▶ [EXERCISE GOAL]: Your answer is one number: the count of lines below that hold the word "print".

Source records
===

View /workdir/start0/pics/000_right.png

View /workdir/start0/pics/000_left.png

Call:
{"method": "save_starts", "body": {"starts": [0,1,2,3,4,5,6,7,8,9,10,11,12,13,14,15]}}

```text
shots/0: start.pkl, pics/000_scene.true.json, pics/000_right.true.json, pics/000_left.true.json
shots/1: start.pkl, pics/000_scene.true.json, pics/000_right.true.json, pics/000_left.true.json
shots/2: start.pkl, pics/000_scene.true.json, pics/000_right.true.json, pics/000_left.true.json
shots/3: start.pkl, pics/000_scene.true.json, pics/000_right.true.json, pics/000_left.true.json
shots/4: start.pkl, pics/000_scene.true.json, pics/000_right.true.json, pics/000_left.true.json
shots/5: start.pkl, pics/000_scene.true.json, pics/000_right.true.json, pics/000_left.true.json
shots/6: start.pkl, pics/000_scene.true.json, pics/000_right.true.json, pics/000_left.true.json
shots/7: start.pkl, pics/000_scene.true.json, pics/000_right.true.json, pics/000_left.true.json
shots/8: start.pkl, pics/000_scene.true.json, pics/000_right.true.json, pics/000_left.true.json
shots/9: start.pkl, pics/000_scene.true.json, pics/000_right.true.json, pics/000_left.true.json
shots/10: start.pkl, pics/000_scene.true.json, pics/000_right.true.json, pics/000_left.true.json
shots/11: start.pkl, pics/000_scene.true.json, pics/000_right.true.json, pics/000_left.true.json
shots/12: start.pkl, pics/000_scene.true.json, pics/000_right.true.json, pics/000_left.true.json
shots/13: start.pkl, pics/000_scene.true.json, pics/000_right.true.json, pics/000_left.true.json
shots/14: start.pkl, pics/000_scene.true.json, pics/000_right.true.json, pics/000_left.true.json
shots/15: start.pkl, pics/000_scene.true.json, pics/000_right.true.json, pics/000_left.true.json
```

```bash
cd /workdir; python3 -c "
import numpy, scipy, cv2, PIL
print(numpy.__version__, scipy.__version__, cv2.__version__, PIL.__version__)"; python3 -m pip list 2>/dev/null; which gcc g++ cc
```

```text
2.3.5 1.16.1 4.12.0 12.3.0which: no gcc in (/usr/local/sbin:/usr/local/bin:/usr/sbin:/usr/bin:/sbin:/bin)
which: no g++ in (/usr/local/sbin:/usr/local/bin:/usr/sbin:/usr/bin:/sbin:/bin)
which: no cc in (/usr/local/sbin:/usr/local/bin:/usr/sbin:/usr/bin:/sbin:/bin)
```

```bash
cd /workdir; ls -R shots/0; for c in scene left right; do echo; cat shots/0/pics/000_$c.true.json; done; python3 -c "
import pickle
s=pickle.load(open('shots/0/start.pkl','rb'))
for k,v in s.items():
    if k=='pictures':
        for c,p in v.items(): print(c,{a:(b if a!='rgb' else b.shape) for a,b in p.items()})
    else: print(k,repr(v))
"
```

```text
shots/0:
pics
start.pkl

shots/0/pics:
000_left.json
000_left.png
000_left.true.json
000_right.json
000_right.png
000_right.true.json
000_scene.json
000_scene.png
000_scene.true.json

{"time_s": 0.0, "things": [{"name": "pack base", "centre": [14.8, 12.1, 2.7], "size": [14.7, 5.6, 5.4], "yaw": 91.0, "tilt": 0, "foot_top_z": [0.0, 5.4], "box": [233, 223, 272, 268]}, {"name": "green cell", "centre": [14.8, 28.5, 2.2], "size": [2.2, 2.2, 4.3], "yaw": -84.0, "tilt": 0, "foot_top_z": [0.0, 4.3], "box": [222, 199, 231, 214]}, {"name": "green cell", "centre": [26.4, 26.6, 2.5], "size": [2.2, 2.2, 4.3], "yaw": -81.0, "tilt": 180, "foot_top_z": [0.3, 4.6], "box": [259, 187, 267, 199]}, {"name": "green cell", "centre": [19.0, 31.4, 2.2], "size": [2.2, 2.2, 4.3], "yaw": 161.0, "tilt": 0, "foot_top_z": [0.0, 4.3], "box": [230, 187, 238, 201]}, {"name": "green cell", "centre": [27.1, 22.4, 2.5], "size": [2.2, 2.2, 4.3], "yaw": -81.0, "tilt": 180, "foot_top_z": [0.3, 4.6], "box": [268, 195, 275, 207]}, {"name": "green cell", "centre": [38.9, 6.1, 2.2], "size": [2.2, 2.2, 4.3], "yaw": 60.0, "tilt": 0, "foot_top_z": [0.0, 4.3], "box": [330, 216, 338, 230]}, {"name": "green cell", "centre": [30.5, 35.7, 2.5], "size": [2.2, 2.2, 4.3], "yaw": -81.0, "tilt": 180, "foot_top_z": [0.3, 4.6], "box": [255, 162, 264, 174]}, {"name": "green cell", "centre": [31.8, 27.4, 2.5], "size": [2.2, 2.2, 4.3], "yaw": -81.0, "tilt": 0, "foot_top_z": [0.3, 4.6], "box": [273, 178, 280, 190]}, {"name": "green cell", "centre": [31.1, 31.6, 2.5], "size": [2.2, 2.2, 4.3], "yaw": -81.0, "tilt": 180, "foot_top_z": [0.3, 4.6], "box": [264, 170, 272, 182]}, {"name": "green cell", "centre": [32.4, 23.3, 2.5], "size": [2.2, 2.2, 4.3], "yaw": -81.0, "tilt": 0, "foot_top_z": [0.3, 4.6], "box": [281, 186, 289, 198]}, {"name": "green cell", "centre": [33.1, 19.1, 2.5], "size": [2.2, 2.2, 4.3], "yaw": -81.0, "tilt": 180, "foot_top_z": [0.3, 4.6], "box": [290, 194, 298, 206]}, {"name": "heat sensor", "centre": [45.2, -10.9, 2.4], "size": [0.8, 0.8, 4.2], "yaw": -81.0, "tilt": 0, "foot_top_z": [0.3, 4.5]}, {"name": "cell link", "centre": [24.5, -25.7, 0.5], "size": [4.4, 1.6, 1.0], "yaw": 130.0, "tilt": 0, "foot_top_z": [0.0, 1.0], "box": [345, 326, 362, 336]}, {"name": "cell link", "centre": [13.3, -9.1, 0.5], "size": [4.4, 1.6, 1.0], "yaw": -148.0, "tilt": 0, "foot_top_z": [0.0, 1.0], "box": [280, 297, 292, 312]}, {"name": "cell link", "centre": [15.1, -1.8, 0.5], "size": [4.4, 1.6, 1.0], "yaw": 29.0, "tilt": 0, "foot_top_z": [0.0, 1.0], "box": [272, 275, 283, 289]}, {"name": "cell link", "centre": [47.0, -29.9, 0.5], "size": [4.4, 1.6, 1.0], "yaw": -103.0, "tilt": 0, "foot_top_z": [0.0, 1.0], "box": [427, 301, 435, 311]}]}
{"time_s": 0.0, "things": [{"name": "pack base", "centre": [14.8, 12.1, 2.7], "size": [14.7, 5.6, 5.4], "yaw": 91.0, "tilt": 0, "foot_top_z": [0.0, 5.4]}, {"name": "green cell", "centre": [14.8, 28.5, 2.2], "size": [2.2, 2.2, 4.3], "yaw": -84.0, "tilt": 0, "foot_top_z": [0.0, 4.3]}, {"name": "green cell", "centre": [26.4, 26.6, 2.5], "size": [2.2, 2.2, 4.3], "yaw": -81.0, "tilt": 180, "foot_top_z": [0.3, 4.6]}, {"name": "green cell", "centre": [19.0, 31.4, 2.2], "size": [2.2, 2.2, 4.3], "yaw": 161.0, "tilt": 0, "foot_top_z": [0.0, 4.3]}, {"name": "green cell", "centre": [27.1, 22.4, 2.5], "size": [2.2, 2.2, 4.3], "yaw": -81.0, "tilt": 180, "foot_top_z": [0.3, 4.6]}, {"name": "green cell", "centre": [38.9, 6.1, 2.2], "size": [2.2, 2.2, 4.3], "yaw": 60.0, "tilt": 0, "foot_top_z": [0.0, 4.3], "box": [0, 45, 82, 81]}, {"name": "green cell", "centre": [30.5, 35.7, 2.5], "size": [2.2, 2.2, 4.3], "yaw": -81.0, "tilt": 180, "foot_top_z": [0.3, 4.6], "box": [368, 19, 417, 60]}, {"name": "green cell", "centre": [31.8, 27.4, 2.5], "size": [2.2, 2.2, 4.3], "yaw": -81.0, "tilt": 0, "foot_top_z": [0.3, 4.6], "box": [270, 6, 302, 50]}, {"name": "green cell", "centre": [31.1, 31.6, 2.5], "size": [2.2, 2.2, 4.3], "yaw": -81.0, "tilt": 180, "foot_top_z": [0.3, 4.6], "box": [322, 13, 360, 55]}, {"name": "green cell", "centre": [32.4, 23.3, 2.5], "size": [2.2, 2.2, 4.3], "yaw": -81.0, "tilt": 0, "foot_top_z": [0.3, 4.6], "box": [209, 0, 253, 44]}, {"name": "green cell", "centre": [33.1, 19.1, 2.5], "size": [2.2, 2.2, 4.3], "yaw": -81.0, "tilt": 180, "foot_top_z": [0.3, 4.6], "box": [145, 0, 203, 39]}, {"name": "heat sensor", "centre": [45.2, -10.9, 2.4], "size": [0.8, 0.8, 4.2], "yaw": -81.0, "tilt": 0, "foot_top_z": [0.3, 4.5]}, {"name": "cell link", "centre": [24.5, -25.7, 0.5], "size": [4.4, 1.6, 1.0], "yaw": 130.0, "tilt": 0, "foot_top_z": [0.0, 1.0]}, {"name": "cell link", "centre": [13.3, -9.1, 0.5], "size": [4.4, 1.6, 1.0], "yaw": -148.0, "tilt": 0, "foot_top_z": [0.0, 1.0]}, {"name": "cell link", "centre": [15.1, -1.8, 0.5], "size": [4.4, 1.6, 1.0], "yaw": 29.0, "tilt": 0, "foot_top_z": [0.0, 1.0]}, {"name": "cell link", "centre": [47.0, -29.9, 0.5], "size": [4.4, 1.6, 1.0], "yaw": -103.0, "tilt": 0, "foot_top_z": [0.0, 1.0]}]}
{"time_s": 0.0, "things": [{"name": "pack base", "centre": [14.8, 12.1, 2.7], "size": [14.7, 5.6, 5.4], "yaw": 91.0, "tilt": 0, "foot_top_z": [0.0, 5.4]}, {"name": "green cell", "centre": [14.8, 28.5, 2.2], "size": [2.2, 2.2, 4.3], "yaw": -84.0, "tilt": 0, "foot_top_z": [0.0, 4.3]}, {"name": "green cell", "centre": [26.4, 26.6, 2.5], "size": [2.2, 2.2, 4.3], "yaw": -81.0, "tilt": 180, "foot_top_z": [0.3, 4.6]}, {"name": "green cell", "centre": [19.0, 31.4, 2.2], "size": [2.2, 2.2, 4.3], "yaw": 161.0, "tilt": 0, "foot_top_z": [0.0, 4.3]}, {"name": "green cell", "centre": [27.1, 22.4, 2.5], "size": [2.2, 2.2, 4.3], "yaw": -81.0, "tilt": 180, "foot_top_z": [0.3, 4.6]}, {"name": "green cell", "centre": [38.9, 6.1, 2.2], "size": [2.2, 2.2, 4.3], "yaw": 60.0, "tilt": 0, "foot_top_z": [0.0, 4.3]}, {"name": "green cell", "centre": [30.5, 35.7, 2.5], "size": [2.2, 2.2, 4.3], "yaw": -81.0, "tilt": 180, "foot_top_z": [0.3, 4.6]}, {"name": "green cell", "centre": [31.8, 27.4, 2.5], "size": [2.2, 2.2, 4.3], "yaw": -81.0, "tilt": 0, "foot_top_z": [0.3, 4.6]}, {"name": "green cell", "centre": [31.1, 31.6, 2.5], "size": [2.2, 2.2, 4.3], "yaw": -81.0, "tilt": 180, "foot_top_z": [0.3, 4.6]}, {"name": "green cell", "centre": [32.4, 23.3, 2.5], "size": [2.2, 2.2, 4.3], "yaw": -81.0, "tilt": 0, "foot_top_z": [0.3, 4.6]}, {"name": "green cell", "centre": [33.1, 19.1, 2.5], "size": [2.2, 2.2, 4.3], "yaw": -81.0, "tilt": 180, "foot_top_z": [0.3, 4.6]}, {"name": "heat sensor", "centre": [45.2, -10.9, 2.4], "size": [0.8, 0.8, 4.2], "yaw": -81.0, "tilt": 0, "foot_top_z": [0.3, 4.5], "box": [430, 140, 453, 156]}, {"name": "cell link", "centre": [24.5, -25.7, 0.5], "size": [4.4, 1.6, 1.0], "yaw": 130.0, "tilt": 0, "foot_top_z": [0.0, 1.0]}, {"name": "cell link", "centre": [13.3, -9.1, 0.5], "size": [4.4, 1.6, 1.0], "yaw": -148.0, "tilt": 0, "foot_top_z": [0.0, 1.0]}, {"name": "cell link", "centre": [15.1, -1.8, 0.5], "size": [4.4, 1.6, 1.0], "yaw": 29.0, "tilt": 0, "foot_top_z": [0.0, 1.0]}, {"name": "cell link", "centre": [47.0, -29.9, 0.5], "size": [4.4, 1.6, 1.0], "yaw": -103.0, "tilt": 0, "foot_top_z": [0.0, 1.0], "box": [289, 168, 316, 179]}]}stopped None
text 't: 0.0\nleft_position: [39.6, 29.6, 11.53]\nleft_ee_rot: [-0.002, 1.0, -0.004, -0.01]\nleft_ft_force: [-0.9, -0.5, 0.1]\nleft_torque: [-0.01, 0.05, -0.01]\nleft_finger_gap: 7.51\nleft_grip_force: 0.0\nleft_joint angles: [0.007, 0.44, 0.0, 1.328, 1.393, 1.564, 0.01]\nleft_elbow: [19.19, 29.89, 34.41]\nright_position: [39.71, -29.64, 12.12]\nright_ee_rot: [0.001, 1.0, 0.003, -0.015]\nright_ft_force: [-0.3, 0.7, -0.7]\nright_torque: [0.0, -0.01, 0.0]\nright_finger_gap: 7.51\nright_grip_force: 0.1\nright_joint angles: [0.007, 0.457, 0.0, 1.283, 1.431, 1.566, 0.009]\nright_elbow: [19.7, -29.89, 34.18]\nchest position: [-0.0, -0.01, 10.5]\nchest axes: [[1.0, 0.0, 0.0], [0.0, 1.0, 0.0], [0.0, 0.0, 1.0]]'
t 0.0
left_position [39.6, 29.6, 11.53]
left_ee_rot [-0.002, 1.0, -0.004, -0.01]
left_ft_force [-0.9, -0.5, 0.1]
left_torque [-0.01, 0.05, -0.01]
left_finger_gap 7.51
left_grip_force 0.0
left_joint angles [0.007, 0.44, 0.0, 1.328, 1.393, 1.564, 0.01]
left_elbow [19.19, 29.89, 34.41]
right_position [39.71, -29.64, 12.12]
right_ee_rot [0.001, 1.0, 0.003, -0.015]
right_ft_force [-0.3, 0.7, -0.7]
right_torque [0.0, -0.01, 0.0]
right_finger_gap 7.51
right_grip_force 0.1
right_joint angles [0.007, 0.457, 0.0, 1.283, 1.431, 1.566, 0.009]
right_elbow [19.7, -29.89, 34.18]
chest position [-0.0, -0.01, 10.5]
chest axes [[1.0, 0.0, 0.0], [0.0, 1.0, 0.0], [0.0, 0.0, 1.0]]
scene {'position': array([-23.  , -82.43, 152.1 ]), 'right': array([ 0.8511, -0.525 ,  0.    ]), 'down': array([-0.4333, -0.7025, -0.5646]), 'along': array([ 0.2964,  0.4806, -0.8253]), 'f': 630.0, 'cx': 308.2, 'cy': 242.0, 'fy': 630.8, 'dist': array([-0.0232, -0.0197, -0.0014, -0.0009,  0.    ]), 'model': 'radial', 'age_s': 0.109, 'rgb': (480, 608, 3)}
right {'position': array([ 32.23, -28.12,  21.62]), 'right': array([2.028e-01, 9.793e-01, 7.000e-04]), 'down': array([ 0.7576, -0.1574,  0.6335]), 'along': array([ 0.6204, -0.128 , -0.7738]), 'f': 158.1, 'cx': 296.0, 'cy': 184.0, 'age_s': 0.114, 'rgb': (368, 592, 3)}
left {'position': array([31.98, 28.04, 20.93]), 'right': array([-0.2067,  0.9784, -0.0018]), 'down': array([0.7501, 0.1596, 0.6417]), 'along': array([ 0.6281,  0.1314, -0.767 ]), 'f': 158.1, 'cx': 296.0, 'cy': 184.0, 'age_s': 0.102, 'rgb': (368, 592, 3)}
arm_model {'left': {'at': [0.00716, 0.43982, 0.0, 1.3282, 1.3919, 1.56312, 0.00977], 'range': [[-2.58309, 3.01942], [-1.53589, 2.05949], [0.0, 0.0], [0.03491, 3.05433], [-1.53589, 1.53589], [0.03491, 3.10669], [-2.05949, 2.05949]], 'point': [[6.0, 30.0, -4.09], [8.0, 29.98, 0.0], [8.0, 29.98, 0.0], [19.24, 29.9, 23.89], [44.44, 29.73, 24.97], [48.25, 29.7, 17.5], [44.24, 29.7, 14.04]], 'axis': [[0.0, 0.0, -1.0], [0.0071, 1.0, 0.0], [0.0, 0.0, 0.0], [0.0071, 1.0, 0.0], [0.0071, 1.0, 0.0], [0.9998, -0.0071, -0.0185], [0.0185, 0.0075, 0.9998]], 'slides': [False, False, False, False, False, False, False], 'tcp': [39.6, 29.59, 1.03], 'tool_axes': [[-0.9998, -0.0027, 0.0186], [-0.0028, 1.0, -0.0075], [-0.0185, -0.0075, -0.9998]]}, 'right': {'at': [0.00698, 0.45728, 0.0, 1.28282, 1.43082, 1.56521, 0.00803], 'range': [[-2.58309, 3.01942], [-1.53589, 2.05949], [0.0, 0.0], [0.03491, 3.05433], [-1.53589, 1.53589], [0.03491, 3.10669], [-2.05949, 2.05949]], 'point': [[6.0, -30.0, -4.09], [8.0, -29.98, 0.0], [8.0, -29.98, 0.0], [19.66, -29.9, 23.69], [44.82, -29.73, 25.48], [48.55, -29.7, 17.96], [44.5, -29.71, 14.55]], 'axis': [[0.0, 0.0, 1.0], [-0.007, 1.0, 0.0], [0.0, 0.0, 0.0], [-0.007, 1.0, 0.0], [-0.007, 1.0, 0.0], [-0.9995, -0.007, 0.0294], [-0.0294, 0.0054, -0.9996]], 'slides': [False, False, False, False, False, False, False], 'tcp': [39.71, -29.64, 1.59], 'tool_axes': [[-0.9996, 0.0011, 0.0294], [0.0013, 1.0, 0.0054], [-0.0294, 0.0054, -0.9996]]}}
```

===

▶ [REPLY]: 3